And jokes
I had bullies behind me on the street, but they were too fat and slow, so they got ran over by a truck that represents fat and slow.
What time is it when you get home, can you walk walk home and walk walk home to get a car? I love you, you're the night!
I went for a walk today, and I did a good job of telling what time it was.
What name do you get if you mix the names Chris and Marisa?
Then you get the name Chrisa.
Enemy: You know, I saw you walking down the street, and at first glance, I thought you were a fat and ugly bitch.
Me: Strange... Who puts a mirror in the middle of the street?
Memes
My dad and I were playing hide and seek. I still haven’t found him. It’s been 15 years.
My friend: Yo stupid.
Me: Is that right, and what exactly have you done in your lifetime that makes you Einstein?
My friend: *rolls eyes and says whatever.*
Me: Keep on rolling them, you might find your brain in there.
What do you do when an orphan gets you mad?
A stab to the neck and a bullet to the face.
I know a little girl who once had an accident. When I asked her what her favorite song was, she responded with "🎶Head, shoulders, wheels, and frame! Wheels and frame!🎶"
How did pioneers name Canada?
They put a bunch of letters in a hat and pulled out three. The first one was "C, eh?" The second one was "N, eh?" The last letter was "D, eh?"
That's how they named "C, eh? N, eh? D, eh?"
What is blue and smells like red paint?
Blue paint.
Jack and his kids went to the lake, and his mother wants him to go swimming. You know what he says? "Back where you came from!"
Over summer, I shot up my school and left a note saying, "I could have done this anytime!"
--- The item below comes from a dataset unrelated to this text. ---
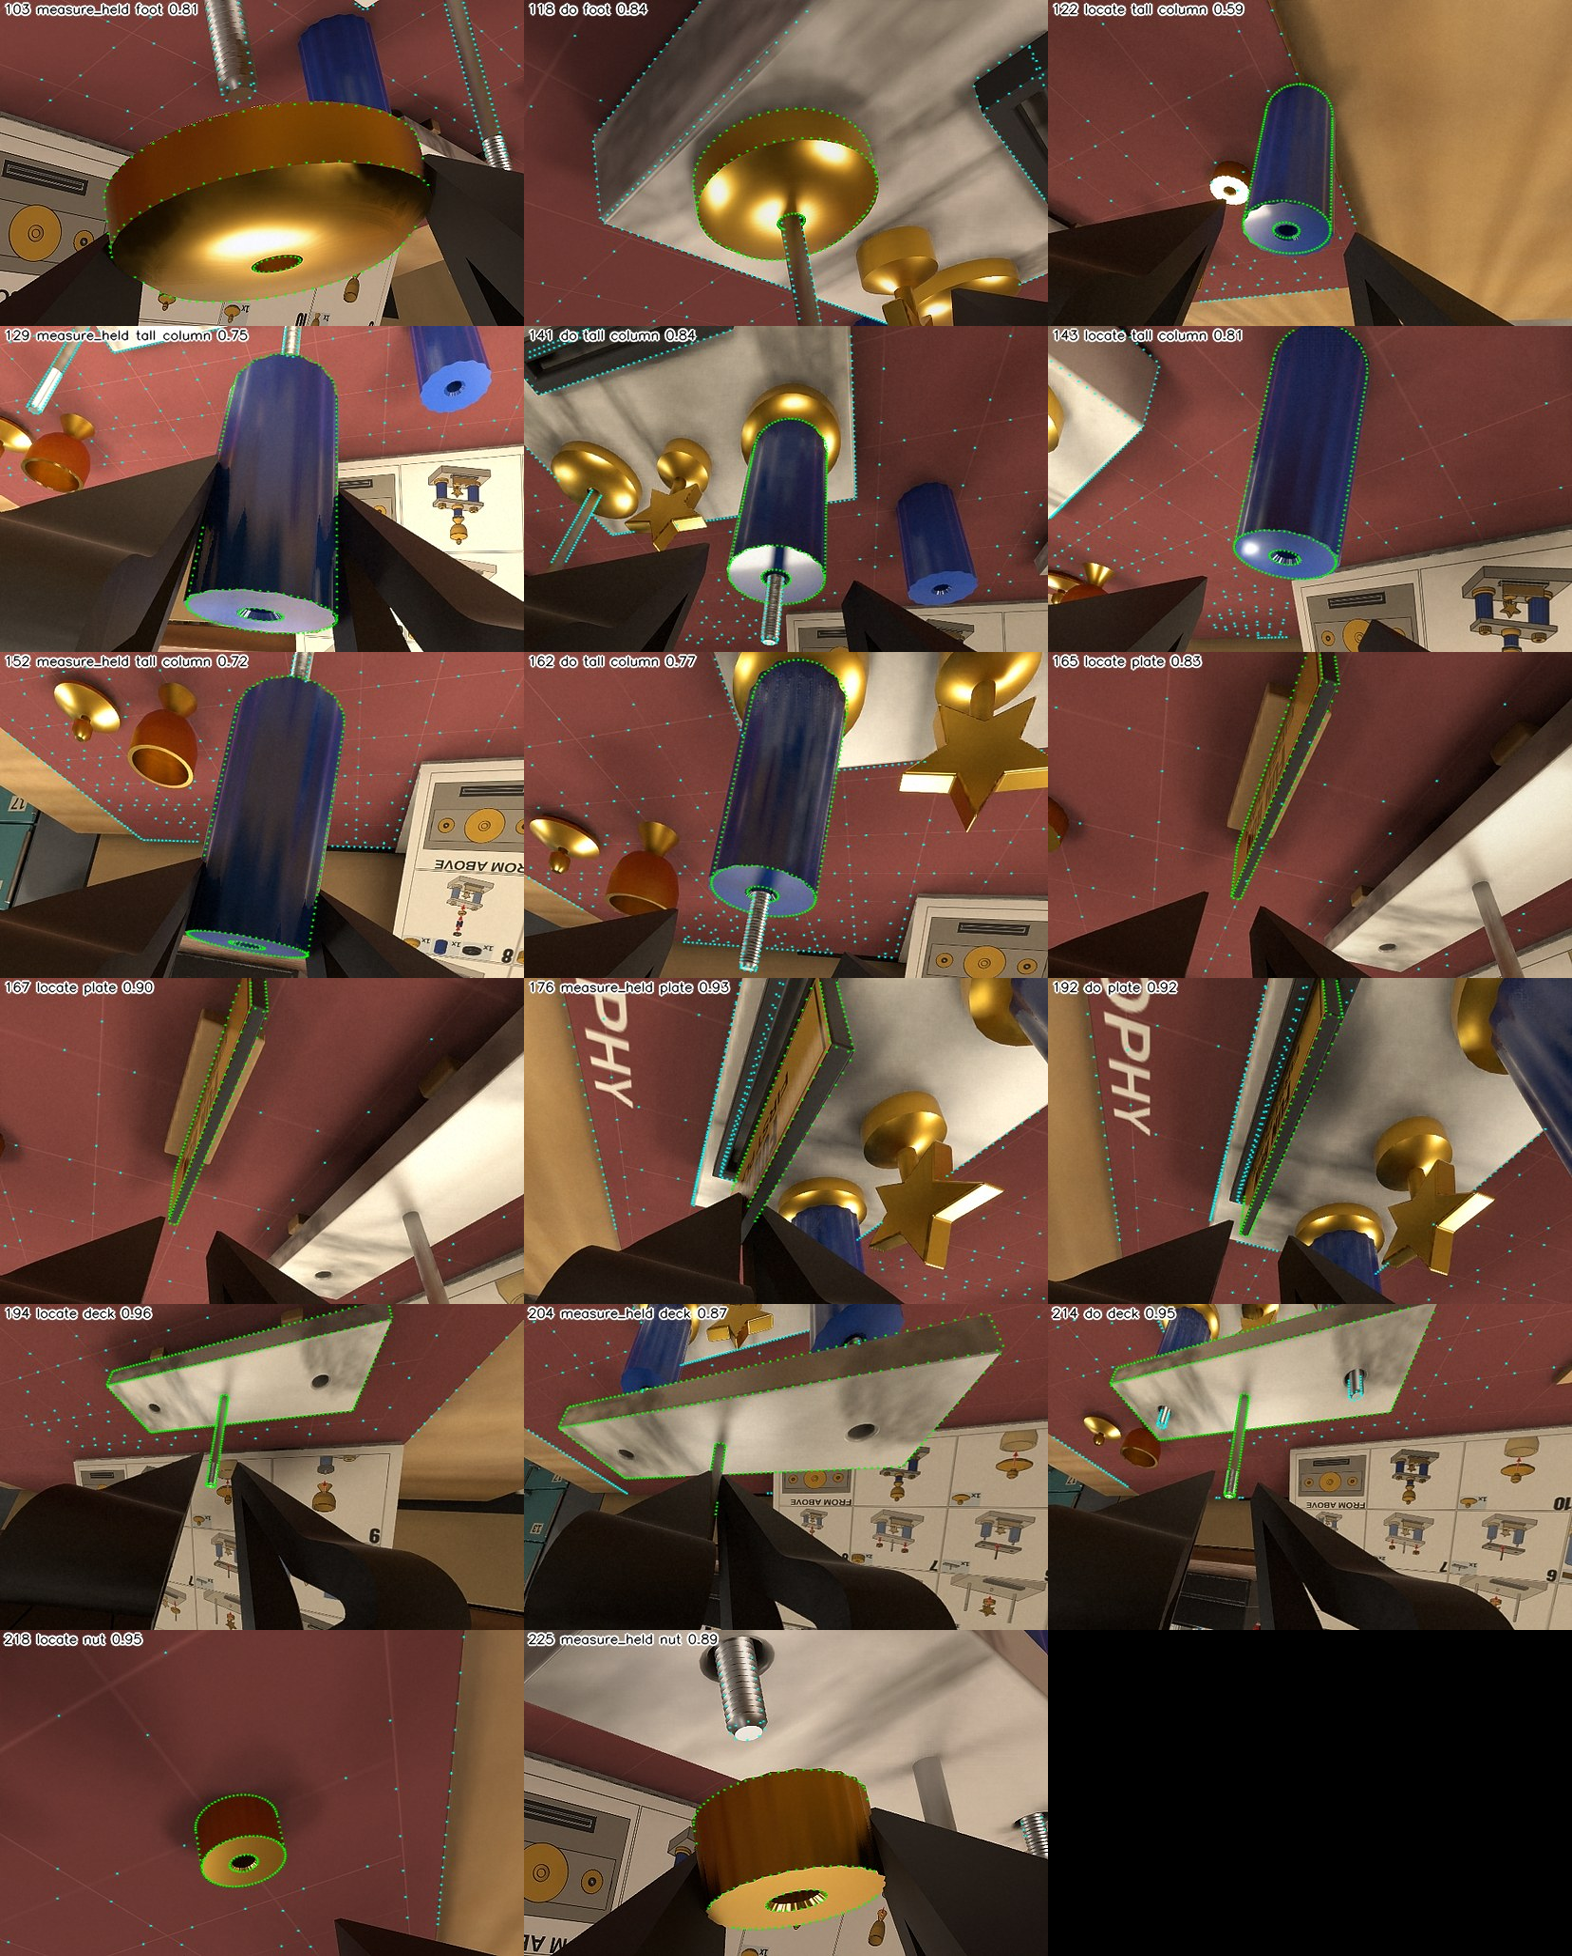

What is 6 inches tall when bricked up and is loved by women?
A strong man’s biceps.
Hey, I’m George, and this is how to figure out if someone is a psychopath.
Go into someone’s search history, and find “Cuphead ship fanfic”.
Hey George, why do you have Russia x America countryhumans?
What's the different when a little boy drops in Japan then and now?
When a little boy falls today he gets back up. But then everyone fell and never came back up.
What do my cock and money have in common?
Your mom.
Q. What's the difference between an abortion clinic and Uber Eats?
Abortion clinics don't do deliveries.
Q: What do a prostitute and a vacuum have in common?
A: If they stop sucking, you can smack them until they start again.
I took my pony to the vet because I thought he was making a funny noise when he neighed. The vet said everything was okay and he was just a little horse.